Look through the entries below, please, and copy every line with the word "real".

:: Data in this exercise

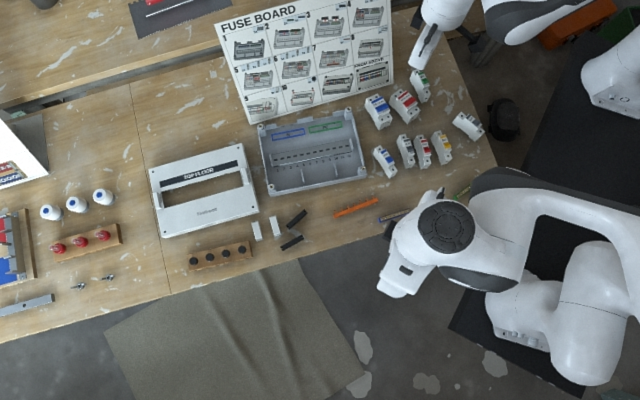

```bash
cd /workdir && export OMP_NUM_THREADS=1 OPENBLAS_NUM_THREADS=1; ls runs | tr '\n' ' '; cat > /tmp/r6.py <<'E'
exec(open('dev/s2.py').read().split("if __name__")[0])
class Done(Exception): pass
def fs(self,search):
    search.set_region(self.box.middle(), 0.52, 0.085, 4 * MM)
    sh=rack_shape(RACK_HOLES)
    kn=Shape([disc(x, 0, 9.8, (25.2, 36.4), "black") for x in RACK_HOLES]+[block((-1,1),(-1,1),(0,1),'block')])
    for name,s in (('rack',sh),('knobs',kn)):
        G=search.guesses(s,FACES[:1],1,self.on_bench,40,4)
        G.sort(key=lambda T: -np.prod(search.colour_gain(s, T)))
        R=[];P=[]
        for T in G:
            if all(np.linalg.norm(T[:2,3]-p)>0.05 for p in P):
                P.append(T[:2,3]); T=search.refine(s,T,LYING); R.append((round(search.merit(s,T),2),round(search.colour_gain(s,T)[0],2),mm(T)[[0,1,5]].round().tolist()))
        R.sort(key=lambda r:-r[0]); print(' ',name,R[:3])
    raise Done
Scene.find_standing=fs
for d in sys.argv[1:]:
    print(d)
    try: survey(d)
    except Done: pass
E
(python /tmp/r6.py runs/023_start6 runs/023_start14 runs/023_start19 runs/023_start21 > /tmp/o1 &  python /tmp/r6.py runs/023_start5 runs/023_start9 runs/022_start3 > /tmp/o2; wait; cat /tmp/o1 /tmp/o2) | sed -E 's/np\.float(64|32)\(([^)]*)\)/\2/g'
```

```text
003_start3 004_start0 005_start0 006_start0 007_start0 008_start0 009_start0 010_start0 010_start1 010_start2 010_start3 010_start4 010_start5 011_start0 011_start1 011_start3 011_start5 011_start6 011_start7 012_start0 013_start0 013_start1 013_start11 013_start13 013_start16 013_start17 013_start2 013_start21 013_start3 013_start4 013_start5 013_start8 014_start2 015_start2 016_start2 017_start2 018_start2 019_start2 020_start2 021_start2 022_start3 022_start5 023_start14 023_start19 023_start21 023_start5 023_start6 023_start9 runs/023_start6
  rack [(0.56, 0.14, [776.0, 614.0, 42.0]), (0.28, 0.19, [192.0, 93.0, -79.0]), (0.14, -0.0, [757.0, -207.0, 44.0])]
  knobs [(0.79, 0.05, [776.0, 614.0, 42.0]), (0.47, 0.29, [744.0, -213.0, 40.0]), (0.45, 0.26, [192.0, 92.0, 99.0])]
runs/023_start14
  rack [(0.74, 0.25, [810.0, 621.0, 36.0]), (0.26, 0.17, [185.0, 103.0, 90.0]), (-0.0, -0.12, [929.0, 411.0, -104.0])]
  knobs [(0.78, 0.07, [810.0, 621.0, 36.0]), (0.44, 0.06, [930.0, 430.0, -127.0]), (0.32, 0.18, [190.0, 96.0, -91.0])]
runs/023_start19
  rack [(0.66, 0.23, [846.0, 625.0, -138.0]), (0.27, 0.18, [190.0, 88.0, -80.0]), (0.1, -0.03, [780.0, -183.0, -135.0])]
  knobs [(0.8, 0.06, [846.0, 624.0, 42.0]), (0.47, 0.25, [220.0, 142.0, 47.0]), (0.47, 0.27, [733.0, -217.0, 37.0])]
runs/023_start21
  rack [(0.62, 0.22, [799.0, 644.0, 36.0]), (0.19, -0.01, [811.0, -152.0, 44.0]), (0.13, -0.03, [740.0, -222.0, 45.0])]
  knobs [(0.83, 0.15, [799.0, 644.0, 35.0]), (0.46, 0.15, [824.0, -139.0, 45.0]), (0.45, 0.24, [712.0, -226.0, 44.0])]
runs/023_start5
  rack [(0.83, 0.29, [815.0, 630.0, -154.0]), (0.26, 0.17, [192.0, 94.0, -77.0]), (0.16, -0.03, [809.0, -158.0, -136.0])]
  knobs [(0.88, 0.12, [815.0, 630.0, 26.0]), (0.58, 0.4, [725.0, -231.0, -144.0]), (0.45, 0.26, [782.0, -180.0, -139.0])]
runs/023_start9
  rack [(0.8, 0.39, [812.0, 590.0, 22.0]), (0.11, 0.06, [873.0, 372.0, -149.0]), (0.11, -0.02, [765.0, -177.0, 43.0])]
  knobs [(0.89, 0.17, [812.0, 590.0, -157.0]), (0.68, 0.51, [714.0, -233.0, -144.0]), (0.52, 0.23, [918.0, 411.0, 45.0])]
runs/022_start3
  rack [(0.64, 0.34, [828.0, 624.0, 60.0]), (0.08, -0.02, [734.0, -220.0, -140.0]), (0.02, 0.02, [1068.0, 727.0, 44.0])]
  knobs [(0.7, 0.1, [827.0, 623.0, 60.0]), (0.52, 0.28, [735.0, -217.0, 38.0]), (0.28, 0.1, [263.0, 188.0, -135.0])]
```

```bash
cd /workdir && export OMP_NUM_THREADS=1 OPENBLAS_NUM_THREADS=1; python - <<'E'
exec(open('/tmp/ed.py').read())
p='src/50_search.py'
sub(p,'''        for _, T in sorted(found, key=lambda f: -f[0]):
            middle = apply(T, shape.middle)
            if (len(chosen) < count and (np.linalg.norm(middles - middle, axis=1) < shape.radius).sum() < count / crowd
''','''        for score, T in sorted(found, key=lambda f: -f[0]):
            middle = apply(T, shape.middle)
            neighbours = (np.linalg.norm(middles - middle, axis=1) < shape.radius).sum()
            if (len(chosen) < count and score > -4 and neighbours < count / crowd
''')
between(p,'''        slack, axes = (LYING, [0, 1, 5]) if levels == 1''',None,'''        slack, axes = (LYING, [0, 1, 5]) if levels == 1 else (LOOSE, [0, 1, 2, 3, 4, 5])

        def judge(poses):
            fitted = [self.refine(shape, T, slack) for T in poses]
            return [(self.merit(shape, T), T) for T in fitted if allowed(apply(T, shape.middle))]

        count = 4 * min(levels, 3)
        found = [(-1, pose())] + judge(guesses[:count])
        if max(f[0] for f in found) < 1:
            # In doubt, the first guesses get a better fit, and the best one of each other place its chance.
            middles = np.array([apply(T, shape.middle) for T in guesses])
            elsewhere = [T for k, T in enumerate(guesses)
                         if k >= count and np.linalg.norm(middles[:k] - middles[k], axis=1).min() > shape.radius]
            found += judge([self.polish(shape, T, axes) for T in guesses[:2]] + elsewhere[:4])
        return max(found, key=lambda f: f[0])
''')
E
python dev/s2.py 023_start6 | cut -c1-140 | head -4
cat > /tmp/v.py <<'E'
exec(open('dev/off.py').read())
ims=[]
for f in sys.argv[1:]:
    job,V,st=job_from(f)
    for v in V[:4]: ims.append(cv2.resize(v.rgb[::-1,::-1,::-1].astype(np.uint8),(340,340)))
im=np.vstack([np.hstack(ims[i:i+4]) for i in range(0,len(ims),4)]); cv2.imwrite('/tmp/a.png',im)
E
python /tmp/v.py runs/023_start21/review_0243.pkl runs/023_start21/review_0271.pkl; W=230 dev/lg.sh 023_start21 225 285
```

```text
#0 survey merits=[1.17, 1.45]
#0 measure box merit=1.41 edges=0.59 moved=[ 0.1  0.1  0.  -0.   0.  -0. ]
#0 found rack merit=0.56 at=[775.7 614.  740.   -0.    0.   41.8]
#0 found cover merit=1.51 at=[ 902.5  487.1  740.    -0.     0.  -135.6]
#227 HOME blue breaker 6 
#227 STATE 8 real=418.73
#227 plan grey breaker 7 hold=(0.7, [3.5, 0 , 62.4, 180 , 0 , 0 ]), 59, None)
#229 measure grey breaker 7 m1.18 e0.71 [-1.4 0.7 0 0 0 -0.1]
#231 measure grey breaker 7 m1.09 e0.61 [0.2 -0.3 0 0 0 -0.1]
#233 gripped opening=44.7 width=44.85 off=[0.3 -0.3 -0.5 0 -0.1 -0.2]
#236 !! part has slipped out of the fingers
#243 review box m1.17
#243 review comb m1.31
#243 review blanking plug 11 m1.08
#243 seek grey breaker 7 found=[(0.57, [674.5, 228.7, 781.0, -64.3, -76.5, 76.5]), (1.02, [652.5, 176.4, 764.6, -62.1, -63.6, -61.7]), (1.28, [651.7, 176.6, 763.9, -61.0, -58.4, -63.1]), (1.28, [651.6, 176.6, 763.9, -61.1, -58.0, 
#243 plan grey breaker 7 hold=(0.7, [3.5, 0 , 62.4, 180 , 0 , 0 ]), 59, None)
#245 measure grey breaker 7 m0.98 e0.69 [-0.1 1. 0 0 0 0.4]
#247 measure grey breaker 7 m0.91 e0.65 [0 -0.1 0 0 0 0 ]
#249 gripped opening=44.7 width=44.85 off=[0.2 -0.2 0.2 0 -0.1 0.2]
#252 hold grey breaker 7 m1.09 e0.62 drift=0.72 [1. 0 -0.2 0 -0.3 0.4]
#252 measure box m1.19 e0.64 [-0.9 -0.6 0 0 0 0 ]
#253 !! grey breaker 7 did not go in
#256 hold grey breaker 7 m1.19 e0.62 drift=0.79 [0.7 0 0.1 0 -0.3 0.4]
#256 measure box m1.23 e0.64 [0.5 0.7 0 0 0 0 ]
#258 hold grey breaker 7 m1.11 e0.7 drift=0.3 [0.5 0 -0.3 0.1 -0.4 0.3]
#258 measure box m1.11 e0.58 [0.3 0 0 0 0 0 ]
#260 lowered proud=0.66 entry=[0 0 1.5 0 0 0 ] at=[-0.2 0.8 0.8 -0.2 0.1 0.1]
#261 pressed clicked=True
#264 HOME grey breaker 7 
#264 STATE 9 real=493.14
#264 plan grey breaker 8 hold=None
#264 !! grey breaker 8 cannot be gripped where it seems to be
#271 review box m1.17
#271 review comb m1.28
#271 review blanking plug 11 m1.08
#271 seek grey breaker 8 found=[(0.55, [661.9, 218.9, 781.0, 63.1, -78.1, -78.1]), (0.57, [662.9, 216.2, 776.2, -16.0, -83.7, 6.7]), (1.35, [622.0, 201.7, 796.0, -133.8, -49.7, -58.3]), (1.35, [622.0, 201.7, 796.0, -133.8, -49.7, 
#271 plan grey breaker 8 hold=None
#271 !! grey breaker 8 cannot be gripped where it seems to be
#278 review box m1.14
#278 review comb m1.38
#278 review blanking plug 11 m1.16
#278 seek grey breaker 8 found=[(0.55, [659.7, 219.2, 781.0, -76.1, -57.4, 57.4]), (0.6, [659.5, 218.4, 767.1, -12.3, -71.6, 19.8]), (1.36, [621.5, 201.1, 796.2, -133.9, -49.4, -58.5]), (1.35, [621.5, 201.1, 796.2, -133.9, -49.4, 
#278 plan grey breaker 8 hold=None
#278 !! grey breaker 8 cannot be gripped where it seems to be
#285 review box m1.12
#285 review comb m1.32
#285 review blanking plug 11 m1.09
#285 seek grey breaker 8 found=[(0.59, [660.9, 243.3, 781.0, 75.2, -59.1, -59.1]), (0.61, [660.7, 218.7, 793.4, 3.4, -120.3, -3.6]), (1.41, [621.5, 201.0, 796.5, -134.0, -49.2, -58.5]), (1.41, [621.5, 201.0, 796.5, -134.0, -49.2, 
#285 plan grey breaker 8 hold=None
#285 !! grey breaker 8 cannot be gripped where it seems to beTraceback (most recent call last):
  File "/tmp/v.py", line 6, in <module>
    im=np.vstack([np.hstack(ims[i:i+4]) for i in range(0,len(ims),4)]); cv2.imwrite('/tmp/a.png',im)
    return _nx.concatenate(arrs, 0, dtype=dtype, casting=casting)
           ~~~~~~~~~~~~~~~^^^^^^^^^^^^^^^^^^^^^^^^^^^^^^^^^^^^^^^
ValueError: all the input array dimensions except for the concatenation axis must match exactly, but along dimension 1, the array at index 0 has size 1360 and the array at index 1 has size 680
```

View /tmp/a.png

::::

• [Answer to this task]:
#227 STATE 8 real=418.73
#264 STATE 9 real=493.14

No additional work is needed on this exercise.